This Article is From Mar 15, 2012

The origin of the Budget briefcase

The origin of the Budget briefcase
The elaborate ceremony of India's Budget Day, in which the finance minister formally presents the country's budget to Parliament, is in itself a giant colonial holdover, harking back to a similar budget speech that has been delivered by Britain's Chancellor of the Exchequer for many decades.

But other minor traditions, attendant to that speech, have survived intact into the 21st century. Both in India's Lok Sabha, or Lower House of Parliament and in Britain's House of Commons, the relevant ministers end their speeches by saying, with all the pomp they can muster, that they "commend this budget" to the house. In 2001, Yashwant Sinha, the Indian finance minister at the time, killed off one little tradition when he presented his budget at 11 a.m. Until then, India's the budget speech had begun at or after 5 pm - a practice from the Raj era, when the British and Indian budgets were presented simultaneously, around noon in London and in the evening in New Delhi.

Then there's the object at the center of the money shot from each Budget Day in India: the leather briefcase that the finance minister clasps amorously to his chest, as he poses for photographers on the steps of Parliament.

That briefcase is now perhaps the most notable throwback of the entire exercise - etymologically, to the French "bougette" or "small bag" that was once considered sufficient to hold an individual's wealth, but also materially, to the red briefcase that has held the British budget papers on almost every Budget Day since 1860. (The most pragmatic of the exceptions came in the early 1990s, when Norman Lamont once carried his budget papers in a plastic bag because the budget box had to accommodate a restorative bottle of Highland Park whisky.) Unlike in Britain, however, there is no single briefcase being passed on from one Indian finance minister to the next; Pranab Mukherjee alone has been photographed holding two very different budget briefcases.

The particular briefcase in use in Britain until 2010, when it was retired in frail condition, was a red leather-on-pine box lined with black satin, with the letters VR - for Victoria Regina - embossed on its surface.
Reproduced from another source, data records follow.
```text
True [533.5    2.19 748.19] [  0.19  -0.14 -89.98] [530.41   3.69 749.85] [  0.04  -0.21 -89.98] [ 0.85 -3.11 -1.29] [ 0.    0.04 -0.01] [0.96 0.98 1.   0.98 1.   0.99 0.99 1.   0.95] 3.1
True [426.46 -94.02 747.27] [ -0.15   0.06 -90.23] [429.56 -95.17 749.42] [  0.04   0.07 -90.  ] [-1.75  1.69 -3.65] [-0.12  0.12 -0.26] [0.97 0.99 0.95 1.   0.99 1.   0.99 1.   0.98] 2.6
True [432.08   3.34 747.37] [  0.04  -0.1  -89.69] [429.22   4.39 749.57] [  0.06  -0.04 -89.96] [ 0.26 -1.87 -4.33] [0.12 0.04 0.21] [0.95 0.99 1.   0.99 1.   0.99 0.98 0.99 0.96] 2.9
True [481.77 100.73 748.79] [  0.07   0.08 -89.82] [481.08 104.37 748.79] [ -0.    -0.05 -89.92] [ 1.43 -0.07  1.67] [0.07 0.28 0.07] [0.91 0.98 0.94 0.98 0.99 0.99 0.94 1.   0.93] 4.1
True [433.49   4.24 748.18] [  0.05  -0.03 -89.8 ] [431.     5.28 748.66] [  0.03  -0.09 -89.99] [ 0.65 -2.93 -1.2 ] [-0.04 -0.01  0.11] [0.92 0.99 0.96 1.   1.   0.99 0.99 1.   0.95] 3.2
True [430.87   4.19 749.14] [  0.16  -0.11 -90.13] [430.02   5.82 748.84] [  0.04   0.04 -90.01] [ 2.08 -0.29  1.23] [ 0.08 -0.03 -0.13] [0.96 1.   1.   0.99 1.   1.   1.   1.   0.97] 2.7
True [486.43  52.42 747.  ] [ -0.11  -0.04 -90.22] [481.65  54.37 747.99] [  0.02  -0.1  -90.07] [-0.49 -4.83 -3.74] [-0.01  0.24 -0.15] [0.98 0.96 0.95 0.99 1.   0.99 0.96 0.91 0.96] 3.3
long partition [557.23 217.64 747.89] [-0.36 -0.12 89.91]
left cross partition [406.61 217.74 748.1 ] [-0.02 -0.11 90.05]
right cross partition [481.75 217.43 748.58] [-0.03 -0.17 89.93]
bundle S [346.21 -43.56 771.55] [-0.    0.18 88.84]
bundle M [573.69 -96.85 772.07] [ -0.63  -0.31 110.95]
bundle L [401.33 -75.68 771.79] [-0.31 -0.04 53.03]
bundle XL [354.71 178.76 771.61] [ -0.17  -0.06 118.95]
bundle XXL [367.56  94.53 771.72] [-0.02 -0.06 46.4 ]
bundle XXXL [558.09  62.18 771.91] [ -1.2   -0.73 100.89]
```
It belonged to a large family of red briefcases that have been manufactured, since the early 1800s, for British ministers by the London firm Barrow and Gale. Britain's longtime budget briefcase was made for the imperiously sideburned William Ewart Gladstone, who delivered, according to his biographer Colin Matthew, "budget speeches epic in form and performance." One speech, in 1853, ran to nearly five hours; during these marathons, Mr. Gladstone would fortify himself with a concoction of sherry and beaten eggs, prepared for him by his wife.

Indian budget speeches have been much shorter. When Pranab Mukherjee delivered his first budget speech in 1982, lasting an hour and 35 minutes, Indira Gandhi quipped that "the shortest finance minister has delivered the longest budget speech." Manmohan Singh's landmark 1991 liberalization budget speech ran to two hours. In 2003, Jaswant Singh topped that record by delivering his maiden budget speech for more than two hours; there is no estimate available of its exact duration, but on the day after, the Financial Express reported that some MPs had nodded off, and that being in the Lok Sabha was "like being in a cemetery."

Mr. Gladstone was, by any reckoning, a formidable politician: He served as British prime minister four times and as Chancellor of the Exchequer another four times, in a career that stretched for more than 60 years. It was very early in his second tenure as Chancellor of the Exchequer, which ran from 1859 to 1866, that Mr. Gladstone collected his new red briefcase, and most accounts point to 1860 as its first year in active service. In which event, the briefcase would have been one of "a series of stage accessories," as an illustrated monthly named London Society then put it, from a truly remarkable event.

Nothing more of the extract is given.